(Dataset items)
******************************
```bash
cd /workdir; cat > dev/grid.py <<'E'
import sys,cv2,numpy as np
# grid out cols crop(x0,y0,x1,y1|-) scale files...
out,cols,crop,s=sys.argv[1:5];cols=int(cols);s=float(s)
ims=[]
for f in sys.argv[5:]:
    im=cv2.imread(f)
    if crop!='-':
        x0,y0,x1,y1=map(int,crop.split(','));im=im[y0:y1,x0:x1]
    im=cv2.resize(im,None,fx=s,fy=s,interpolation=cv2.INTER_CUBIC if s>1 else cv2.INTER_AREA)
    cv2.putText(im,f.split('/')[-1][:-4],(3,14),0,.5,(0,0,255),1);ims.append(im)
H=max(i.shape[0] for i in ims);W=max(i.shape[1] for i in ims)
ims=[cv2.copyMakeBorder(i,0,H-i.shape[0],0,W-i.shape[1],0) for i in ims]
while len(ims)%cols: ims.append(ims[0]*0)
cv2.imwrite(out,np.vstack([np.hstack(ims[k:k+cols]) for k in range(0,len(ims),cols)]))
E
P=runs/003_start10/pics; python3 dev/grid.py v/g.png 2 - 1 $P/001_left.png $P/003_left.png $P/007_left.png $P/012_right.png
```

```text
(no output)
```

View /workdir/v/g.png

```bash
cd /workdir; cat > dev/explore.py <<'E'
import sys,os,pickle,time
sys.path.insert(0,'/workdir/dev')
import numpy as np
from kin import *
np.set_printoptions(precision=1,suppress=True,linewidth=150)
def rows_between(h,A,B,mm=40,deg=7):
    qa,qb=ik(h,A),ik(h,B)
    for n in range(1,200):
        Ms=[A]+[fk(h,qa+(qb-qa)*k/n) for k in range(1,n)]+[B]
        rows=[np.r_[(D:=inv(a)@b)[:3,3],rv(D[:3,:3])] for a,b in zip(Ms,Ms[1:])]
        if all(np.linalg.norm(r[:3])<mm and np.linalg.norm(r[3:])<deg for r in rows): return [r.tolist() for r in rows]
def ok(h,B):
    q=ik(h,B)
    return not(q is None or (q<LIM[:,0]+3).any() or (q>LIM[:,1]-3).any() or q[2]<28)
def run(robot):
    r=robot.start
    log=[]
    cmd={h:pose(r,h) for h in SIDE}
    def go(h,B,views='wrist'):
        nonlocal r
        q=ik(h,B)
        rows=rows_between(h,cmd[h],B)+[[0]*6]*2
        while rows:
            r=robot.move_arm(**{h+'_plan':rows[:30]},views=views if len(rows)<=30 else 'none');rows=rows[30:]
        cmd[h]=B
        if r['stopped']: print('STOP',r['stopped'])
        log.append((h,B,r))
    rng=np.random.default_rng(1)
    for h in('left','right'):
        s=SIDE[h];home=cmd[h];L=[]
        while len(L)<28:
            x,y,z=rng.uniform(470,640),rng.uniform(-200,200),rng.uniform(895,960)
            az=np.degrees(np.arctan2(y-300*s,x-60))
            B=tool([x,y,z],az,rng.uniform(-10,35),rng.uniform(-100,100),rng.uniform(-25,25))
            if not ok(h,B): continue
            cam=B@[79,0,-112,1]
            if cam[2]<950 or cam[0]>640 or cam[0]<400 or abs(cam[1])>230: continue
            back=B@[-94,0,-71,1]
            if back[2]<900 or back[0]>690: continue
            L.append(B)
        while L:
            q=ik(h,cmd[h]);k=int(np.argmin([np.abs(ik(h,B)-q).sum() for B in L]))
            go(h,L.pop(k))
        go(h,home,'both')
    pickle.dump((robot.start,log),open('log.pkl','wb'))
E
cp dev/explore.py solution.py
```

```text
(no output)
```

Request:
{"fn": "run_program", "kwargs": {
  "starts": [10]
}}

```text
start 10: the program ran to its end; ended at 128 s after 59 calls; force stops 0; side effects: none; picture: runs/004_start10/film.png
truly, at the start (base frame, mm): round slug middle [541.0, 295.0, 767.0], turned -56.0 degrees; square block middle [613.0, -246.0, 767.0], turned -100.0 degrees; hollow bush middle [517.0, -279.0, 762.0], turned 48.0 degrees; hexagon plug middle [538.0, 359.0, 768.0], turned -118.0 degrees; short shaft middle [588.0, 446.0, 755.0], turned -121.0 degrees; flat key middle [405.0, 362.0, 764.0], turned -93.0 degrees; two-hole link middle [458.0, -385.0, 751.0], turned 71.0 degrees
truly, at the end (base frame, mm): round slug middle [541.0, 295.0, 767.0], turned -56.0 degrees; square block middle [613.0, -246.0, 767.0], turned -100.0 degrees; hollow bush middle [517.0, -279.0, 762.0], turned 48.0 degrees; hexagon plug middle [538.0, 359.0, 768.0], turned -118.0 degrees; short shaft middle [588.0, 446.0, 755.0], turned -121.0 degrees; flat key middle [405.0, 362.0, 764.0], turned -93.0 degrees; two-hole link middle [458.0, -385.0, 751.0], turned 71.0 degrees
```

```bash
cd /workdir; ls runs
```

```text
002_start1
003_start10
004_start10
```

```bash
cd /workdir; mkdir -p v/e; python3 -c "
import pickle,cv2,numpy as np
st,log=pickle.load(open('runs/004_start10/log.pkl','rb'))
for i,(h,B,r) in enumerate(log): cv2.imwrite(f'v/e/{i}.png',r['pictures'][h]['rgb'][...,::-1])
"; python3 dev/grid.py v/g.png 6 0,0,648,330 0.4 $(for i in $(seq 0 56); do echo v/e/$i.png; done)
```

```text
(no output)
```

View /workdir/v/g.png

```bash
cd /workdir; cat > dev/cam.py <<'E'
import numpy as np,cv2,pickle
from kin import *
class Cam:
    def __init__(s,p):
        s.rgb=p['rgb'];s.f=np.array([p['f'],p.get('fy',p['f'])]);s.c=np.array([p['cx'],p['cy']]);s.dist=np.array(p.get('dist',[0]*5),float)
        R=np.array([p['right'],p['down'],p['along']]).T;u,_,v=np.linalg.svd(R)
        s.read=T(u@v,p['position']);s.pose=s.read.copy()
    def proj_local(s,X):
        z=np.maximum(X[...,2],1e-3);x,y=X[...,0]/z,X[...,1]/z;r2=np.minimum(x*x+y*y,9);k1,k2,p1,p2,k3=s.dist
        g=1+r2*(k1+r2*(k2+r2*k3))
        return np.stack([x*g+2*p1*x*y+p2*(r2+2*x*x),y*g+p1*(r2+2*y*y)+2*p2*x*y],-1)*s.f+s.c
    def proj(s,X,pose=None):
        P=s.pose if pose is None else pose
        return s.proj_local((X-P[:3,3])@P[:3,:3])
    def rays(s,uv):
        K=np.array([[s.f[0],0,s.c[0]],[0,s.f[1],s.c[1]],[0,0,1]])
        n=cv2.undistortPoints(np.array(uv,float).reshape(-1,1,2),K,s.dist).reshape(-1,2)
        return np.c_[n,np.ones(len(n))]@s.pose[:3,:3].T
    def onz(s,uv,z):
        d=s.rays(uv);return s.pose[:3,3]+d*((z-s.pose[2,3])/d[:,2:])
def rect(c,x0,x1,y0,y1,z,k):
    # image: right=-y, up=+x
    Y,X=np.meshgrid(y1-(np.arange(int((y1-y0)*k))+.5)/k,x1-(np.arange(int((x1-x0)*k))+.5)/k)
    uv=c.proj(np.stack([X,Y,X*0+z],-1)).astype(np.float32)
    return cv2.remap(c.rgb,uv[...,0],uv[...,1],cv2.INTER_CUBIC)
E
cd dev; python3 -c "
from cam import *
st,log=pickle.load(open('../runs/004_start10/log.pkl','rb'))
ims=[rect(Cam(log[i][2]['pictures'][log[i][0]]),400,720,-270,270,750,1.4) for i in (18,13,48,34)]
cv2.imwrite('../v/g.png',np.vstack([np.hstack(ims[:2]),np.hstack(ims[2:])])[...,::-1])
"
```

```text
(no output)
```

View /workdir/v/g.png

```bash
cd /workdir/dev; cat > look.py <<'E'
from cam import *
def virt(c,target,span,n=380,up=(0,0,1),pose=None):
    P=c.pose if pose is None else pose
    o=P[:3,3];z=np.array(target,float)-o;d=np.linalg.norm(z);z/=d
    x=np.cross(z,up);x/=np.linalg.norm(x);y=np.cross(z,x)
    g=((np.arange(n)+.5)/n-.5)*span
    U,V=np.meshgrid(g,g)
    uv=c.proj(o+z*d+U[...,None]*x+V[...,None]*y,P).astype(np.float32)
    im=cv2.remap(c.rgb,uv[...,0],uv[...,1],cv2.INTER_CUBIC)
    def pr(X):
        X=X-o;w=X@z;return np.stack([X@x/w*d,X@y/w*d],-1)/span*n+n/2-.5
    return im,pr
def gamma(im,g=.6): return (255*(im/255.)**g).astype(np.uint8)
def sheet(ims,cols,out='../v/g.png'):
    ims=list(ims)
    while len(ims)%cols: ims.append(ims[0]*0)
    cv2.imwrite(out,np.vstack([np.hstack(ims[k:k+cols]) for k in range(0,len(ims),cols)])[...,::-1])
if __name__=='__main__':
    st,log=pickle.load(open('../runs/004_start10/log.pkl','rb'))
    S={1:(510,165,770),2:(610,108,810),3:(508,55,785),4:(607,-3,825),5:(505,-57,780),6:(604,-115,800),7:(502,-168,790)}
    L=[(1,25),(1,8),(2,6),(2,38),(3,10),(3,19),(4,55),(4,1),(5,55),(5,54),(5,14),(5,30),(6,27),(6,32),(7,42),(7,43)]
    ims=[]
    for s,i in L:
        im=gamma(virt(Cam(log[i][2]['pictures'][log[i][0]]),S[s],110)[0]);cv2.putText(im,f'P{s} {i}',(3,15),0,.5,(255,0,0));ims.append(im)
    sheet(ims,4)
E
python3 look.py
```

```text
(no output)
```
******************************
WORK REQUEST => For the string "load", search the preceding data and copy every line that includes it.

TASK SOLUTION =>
st,log=pickle.load(open('runs/004_start10/log.pkl','rb'))
st,log=pickle.load(open('../runs/004_start10/log.pkl','rb'))
    st,log=pickle.load(open('../runs/004_start10/log.pkl','rb'))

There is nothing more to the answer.